Bagikan:

JAKARTA - Gubernur DKI Jakarta Pramono Anung menegaskan peran besar santri dan kiai dalam sejarah perjalanan bangsa Indonesia. Ia menyebut, para santri telah memberikan kontribusi nyata bahkan jauh sebelum Indonesia merdeka.

Hal itu disampaikan Pramono dalam acara silaturahmi peringatan Hari Santri di Balai Kota DKI Jakarta, yang dihadiri para santri, pengasuh pondok pesantren, serta sejumlah tokoh organisasi masyarakat (ormas) Islam.

Menurut Pramono, meski penetapan Hari Santri memiliki latar politik, esensi utamanya adalah pengakuan terhadap kontribusi kaum santri dalam pembentukan karakter dan pendidikan bangsa.

“Walaupun ada peristiwa politik, tetapi yang paling utama, sebelum ada resolusi jihad yang dibacakan tadi, santri di Indonesia sudah memberikan kontribusi luar biasa bagi pendidikan. Bahkan sebelum ada lembaga formal dan Indonesia belum merdeka, sebagian besar tokoh-tokoh saat itu berasal dari pondok pesantren,” kata Pramono, Rabu, 22 Oktober.

Pramono menilai, pandangan yang masih meragukan peran kiai dan ulama dalam sejarah bangsa menunjukkan ketidakpahaman terhadap wawasan kebangsaan.

“Kalau hari ini masih ada yang mempertanyakan kontribusi para kiai, alim ulama, dan pengasuh pesantren, menurut saya itu sudah keblinger,” ujarnya.

Ia menambahkan, banyak tokoh bangsa yang menimba ilmu di lingkungan pesantren, termasuk Presiden pertama RI Soekarno.

“Kalau kita masih mempertanyakan itu, artinya belum paham betul tentang kebangsaan ketika republik ini didirikan. Hampir semua pemimpin bangsa saat itu belajar di pesantren, termasuk Bung Karno,” tutur Pramono.

Dalam kesempatan tersebut, Pramono juga mengingatkan para santri agar memiliki enam kekuatan utama sebagai bekal menghadapi tantangan zaman, yakni iman, ilmu, amal, akhlak, persatuan, dan perjuangan.
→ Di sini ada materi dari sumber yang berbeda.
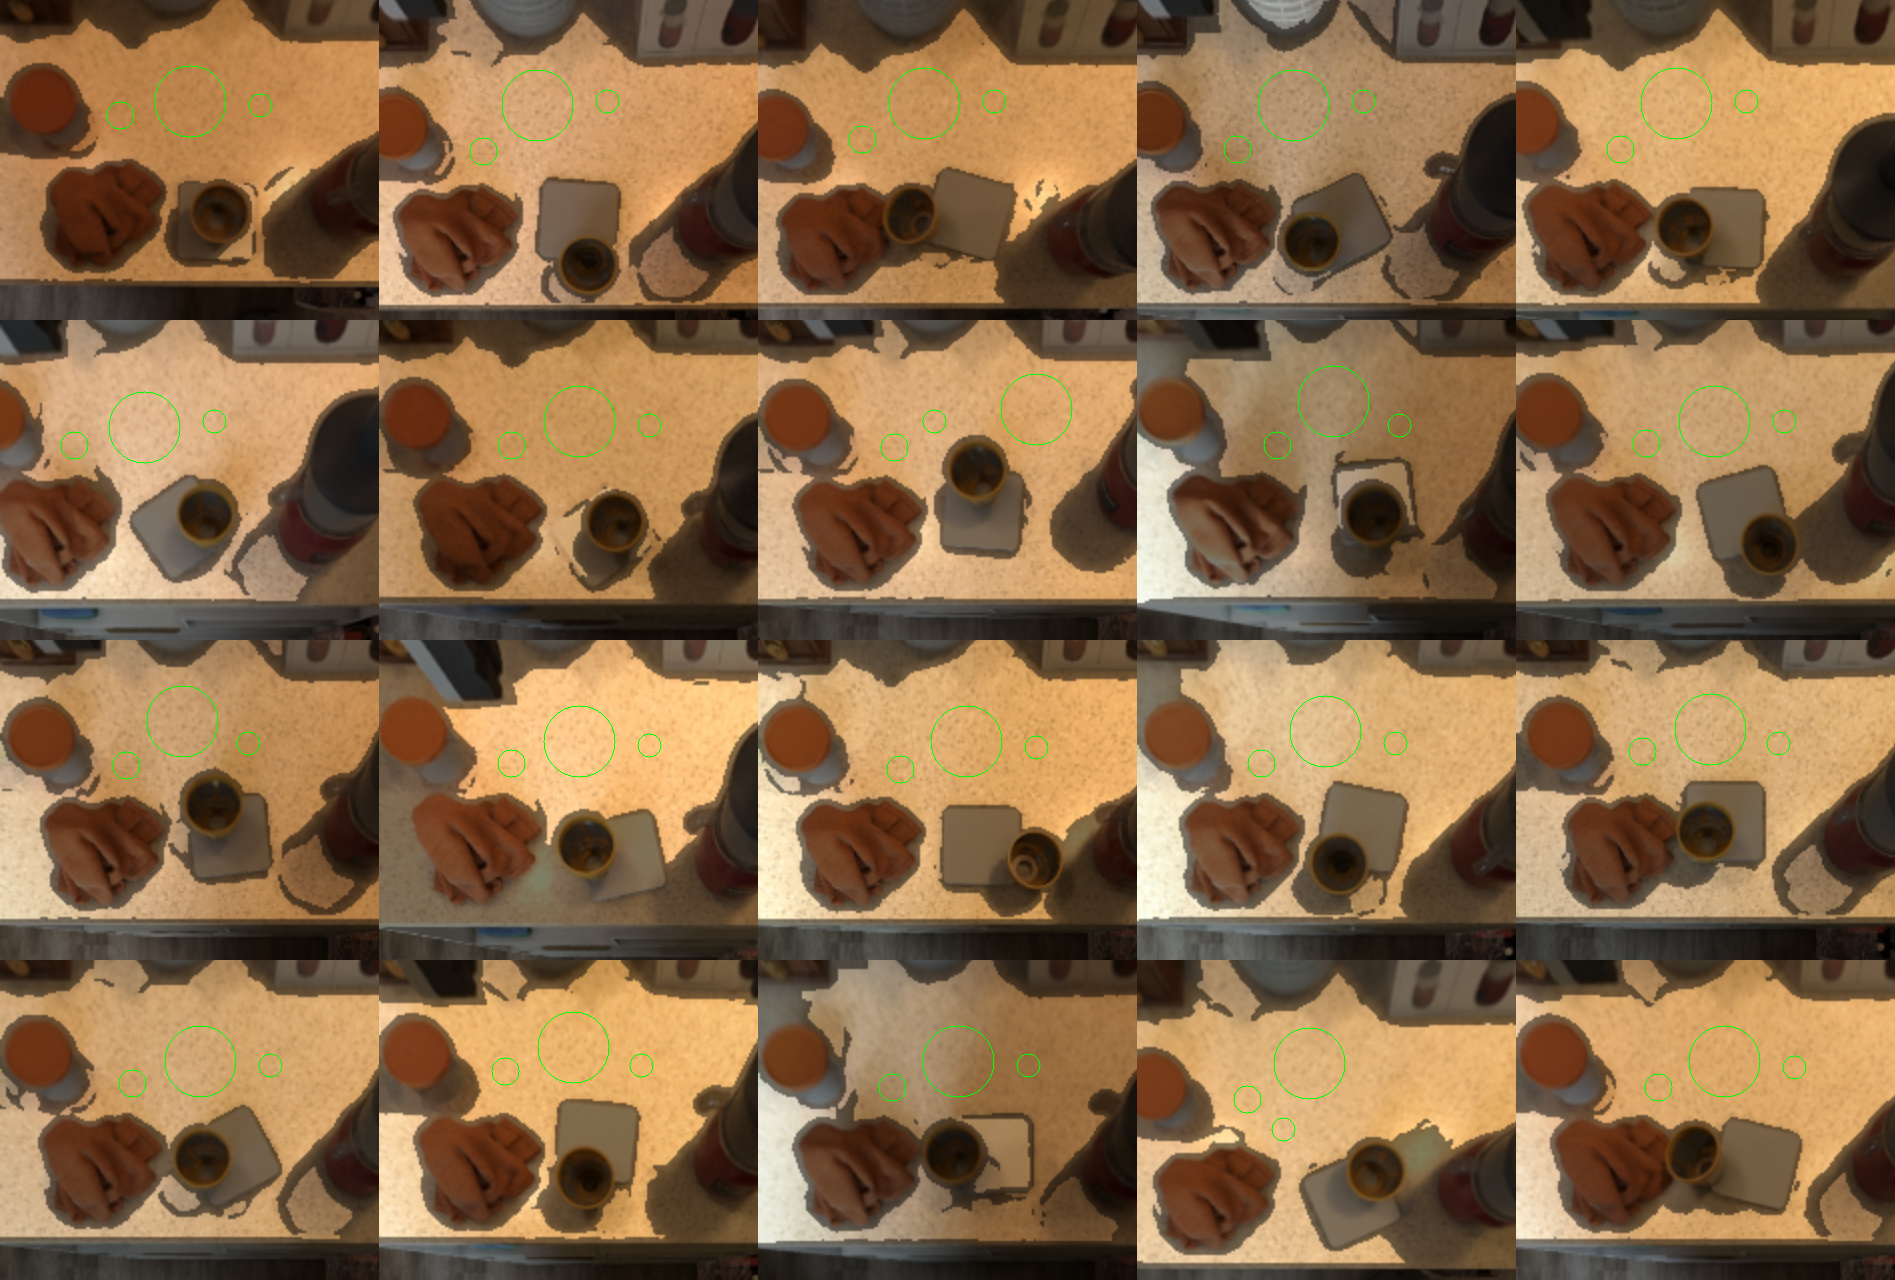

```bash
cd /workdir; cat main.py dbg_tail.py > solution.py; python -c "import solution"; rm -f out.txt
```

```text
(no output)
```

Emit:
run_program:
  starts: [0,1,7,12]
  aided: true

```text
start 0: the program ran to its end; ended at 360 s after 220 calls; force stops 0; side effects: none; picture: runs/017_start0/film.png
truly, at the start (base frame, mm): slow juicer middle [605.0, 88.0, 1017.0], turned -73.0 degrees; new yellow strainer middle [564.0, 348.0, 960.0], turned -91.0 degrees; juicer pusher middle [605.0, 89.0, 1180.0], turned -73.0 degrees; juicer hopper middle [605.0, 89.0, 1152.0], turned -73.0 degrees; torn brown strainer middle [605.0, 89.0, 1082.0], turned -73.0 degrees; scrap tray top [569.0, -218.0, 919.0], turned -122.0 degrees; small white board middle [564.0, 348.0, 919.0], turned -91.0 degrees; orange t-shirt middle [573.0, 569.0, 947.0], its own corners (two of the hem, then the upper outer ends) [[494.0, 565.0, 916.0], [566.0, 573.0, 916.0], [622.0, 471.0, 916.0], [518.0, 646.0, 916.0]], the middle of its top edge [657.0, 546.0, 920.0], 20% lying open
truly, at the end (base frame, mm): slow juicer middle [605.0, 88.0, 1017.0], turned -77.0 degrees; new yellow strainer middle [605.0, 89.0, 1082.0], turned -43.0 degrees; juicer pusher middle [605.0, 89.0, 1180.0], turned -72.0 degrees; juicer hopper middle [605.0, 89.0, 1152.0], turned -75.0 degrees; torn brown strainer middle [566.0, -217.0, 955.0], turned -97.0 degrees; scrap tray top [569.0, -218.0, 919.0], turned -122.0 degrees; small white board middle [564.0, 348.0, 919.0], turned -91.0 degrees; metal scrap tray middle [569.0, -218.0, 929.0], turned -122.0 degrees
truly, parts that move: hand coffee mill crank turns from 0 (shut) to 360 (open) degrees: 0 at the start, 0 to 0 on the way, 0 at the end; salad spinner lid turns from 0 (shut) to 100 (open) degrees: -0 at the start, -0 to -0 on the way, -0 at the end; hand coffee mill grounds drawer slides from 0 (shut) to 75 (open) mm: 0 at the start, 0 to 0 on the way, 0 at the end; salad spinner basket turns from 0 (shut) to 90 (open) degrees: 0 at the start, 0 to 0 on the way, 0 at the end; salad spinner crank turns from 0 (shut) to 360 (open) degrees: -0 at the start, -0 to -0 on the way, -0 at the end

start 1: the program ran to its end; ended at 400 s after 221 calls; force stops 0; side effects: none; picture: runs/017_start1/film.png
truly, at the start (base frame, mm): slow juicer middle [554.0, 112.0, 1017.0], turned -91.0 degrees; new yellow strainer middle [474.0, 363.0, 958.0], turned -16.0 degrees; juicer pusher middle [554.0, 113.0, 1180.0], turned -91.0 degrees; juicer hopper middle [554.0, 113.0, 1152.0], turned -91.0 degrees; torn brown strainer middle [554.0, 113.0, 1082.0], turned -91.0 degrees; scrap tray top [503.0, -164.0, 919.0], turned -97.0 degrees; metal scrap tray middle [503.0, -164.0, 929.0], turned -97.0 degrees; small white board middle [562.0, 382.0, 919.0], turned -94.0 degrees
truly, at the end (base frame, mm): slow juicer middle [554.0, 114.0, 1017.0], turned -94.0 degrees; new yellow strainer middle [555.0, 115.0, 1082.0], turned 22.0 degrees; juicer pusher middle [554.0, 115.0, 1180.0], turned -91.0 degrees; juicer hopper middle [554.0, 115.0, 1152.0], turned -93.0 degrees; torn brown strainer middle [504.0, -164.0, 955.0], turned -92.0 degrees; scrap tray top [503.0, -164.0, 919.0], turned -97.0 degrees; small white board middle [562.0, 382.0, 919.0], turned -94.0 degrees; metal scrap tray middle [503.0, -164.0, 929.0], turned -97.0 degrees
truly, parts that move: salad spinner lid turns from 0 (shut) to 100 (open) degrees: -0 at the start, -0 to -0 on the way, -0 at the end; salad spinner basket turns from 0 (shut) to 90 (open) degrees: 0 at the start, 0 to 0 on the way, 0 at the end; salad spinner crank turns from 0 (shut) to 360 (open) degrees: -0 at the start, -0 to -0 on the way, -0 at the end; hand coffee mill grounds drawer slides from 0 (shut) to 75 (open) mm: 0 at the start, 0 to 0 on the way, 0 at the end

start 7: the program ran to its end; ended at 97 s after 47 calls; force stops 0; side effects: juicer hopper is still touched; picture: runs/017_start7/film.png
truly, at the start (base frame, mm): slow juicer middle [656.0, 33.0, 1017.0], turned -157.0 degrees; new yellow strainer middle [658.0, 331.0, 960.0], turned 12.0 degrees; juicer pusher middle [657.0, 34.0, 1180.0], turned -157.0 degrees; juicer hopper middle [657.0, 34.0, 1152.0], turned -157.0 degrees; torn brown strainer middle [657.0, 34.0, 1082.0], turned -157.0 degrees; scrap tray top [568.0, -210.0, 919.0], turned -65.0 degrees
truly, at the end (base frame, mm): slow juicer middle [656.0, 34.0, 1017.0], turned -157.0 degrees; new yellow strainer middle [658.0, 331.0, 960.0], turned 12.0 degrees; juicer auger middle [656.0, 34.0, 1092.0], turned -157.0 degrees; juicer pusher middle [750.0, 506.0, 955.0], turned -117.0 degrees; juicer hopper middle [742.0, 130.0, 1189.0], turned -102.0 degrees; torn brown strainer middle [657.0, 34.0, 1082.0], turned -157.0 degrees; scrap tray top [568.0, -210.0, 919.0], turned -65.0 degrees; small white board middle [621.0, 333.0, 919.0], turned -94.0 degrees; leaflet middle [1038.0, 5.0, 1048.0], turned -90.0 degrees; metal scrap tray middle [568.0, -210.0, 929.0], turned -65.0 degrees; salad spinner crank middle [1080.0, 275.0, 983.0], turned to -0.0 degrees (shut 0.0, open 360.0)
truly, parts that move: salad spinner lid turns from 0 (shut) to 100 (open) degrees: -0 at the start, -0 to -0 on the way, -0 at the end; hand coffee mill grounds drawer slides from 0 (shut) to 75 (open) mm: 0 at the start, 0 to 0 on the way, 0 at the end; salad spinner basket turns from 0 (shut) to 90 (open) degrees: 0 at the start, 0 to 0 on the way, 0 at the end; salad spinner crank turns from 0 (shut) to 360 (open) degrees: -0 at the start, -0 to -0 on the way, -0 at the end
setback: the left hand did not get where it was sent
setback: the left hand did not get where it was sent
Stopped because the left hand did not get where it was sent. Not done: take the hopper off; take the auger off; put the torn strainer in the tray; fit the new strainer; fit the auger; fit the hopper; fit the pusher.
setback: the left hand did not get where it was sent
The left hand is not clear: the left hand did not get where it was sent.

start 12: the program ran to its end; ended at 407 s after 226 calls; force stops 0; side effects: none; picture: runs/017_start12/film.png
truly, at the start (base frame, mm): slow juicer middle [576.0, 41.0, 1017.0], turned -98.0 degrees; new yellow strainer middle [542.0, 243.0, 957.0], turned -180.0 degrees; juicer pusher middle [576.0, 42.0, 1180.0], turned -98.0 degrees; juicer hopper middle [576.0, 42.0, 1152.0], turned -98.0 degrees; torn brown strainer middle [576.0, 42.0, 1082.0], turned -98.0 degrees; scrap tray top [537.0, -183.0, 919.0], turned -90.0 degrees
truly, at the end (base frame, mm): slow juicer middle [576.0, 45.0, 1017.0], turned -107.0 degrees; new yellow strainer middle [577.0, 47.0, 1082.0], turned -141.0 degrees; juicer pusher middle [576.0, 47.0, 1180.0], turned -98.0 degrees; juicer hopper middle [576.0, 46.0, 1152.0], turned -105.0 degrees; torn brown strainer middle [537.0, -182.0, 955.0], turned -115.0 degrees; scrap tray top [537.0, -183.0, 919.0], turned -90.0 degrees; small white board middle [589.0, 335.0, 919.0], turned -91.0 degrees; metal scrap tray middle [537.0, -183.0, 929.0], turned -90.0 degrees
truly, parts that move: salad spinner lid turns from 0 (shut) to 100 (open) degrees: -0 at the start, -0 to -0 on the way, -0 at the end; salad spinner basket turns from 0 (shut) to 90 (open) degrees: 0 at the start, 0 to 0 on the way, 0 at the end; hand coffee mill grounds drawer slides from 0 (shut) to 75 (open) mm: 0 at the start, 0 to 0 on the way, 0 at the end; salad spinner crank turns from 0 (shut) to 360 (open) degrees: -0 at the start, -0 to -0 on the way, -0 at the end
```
“Sepintar apa pun, setinggi apa pun, Saudara tetap harus beriman. Saudara bersyukur mendapatkan ilmu yang langsung diperoleh di pondok pesantren,” katanya.

“Orang setinggi apa pun kedudukannya, kalau tidak beramal, hidupnya tidak akan lancar. Kata kunci seseorang dalam dunia apa pun adalah akhlaknya,” tambah Pramono.

Menutup sambutannya, mantan Sekretaris Kabinet itu berpesan agar para santri terus berjuang dan tidak berharap jalan hidup yang mudah.

“Dalam hidup tidak ada yang gratis, tidak ada yang mudah, dan tidak ada yang bisa didapat tanpa kerja keras. Maka perjuangan menjadi penting,” pungkasnya.